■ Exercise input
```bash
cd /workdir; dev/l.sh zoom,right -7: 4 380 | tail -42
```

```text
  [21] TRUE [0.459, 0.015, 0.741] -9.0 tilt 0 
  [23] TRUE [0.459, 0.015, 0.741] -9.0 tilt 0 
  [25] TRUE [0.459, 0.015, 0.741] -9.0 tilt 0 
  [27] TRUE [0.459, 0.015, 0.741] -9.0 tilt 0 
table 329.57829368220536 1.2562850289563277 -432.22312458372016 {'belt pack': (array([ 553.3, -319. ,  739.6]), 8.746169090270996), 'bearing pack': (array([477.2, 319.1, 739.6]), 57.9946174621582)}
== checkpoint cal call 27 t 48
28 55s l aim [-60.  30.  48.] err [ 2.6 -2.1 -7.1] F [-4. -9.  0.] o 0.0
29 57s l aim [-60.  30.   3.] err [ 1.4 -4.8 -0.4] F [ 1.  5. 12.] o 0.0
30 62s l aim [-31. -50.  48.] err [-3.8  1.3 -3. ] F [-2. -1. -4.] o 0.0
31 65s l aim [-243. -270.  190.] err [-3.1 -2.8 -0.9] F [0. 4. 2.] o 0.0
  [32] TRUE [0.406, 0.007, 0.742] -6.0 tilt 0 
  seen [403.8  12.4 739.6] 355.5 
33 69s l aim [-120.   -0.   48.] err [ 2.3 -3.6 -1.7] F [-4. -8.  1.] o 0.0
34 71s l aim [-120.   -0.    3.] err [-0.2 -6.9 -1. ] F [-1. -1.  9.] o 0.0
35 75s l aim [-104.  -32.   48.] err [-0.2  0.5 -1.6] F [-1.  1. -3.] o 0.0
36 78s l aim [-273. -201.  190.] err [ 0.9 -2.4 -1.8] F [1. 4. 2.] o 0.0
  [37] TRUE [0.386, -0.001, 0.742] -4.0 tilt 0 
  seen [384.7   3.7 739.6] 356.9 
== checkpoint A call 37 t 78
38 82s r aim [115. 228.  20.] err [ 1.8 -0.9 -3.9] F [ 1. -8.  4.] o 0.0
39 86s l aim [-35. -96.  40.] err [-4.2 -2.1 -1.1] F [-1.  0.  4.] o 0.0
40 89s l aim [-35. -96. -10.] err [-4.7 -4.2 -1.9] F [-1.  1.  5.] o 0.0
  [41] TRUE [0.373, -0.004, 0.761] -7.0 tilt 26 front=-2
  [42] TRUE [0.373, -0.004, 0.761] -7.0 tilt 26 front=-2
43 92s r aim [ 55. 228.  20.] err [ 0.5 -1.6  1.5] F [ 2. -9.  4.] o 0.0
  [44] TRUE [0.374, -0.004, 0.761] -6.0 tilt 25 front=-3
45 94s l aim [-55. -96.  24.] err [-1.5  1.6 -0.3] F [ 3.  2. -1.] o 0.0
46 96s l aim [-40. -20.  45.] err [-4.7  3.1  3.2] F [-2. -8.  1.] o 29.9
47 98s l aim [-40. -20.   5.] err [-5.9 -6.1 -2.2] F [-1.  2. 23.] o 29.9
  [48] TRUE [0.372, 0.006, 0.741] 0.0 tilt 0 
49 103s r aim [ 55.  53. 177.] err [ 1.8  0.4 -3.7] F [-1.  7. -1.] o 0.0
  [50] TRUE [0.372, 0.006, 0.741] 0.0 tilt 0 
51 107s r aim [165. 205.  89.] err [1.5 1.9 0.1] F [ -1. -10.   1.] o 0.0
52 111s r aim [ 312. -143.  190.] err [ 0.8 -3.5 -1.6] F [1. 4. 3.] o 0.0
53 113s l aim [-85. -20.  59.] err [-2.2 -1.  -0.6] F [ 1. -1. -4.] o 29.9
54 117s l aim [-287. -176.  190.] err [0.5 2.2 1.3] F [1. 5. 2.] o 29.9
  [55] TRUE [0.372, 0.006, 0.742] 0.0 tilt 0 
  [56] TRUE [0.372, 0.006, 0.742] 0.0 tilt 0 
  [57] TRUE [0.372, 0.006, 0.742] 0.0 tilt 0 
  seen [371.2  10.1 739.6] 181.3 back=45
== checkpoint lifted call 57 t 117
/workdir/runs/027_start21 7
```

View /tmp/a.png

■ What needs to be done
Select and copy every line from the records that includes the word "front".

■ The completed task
  [41] TRUE [0.373, -0.004, 0.761] -7.0 tilt 26 front=-2
  [42] TRUE [0.373, -0.004, 0.761] -7.0 tilt 26 front=-2
  [44] TRUE [0.374, -0.004, 0.761] -6.0 tilt 25 front=-3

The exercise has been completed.